12.7
Wielen/banden
12.7.1
Bandenspanning
12.7.2
Banden monteren
UX BAG0054.0 11.07
•
Vereist aanhaalmoment van de wielmoeren/-bouten:
510 Nm
•
Controleer regelmatig de
ο
vastheid van de wielmoeren;
ο
bandenspanning (zie hiervoor hoofdstuk 12.7.1).
•
Gebruik alleen de door ons voorgeschreven banden en velgen,
zie pagina 54.
•
Reparatiewerkzaamheden aan banden mogen alleen door vaklui
met daarvoor geschikt montagegereedschap uitgevoerd worden!
•
Het monteren van banden veronderstelt voldoende kennis en
reglementair montagegereedschap!
•
Bevestig de wagenkrik alleen op de gemarkeerde plaatsen!
•
De vereiste bandenspanning is afhankelijk van
ο
bandenmaat.
ο
draagvermogen van de band.
ο
rijsnelheid.
•
Het loopvermogen van de banden wordt verminderd door
ο
overbelasting.
ο
te lage bandenspanning.
ο
te hoge bandenspanning.
•
Controleer de bandenspanning regelmatig bij koude banden, dus
voor het rijden, zie pagina 54.
•
Het luchtdrukverschil in de banden van een as mag niet groter
zijn dan 0,1 bar.
•
De bandenspanning kan tot 1 bar oplopen na een snelle rit of bij
warm weer.
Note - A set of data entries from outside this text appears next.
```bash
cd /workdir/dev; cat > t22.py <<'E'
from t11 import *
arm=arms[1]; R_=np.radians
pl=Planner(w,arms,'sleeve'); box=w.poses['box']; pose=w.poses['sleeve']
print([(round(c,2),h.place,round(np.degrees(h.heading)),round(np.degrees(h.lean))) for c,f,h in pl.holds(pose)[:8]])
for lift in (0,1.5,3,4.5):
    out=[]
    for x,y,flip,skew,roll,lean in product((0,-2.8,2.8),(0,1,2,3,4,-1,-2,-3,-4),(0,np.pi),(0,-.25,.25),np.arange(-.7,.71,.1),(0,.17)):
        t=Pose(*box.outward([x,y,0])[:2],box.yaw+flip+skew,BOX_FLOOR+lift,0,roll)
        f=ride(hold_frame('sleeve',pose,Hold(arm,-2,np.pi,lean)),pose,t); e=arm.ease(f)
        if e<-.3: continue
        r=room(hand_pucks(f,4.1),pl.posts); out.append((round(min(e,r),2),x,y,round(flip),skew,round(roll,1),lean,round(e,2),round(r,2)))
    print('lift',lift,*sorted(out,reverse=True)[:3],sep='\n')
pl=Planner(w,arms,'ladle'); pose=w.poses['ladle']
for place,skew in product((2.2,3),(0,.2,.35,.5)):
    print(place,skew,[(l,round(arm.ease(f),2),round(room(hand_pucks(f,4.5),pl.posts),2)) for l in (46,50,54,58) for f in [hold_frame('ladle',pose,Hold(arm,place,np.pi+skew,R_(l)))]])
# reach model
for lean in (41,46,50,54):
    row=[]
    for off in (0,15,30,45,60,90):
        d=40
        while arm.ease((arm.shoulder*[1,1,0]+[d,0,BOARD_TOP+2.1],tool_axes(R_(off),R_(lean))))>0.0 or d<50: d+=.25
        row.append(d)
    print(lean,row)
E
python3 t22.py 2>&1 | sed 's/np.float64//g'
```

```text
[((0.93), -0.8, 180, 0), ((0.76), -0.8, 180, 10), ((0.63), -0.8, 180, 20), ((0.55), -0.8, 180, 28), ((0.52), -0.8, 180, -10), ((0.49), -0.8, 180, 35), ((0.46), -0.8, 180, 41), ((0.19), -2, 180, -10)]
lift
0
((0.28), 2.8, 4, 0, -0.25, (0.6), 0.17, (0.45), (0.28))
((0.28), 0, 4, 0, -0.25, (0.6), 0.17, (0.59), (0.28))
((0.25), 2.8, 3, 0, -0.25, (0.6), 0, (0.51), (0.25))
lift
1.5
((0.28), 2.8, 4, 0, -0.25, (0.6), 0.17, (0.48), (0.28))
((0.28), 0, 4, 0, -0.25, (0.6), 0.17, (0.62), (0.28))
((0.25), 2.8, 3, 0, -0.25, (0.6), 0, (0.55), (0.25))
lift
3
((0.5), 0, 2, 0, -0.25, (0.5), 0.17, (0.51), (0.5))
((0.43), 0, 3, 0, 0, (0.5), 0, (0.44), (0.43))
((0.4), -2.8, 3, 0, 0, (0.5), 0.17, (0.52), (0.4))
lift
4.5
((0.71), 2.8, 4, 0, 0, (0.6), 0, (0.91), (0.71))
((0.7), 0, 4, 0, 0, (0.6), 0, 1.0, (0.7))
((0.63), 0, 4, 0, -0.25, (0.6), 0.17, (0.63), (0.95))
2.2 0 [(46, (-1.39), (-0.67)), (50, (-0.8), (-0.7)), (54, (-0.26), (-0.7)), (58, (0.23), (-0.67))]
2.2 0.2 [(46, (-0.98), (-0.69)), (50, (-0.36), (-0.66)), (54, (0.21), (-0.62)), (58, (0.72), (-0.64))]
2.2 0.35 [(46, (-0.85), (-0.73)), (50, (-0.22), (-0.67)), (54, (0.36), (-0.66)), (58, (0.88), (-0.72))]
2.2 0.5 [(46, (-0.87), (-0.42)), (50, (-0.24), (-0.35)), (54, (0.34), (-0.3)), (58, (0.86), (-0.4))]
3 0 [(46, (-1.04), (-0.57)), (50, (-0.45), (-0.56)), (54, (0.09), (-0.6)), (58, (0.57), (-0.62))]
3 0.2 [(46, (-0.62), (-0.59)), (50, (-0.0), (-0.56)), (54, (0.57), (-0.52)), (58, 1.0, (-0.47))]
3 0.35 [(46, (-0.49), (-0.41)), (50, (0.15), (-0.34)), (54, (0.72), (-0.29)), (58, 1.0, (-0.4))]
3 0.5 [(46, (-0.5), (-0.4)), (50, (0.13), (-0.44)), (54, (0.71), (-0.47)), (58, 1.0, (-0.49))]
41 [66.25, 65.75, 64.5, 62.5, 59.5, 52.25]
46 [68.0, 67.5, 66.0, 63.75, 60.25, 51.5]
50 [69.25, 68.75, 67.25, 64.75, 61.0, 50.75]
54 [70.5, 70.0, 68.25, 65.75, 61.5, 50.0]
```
In geen geval de bandenspanning verlagen, omdat
de bandenspanning anders bij het afkoelen te laag is.
•
Voordat u een nieuwe band of een andere band monteert, eerst
de roestplekken op de velgrand verwijderen. Tijdens het rijden
kan corrosie schade aan de velgen veroorzaken.
•
Gebruik bij de montage van nieuwe banden altijd nieuwe
binnenbandloze ventielen of slangen.
•
Schroef altijd ventieldoppen met dichting op de ventielen.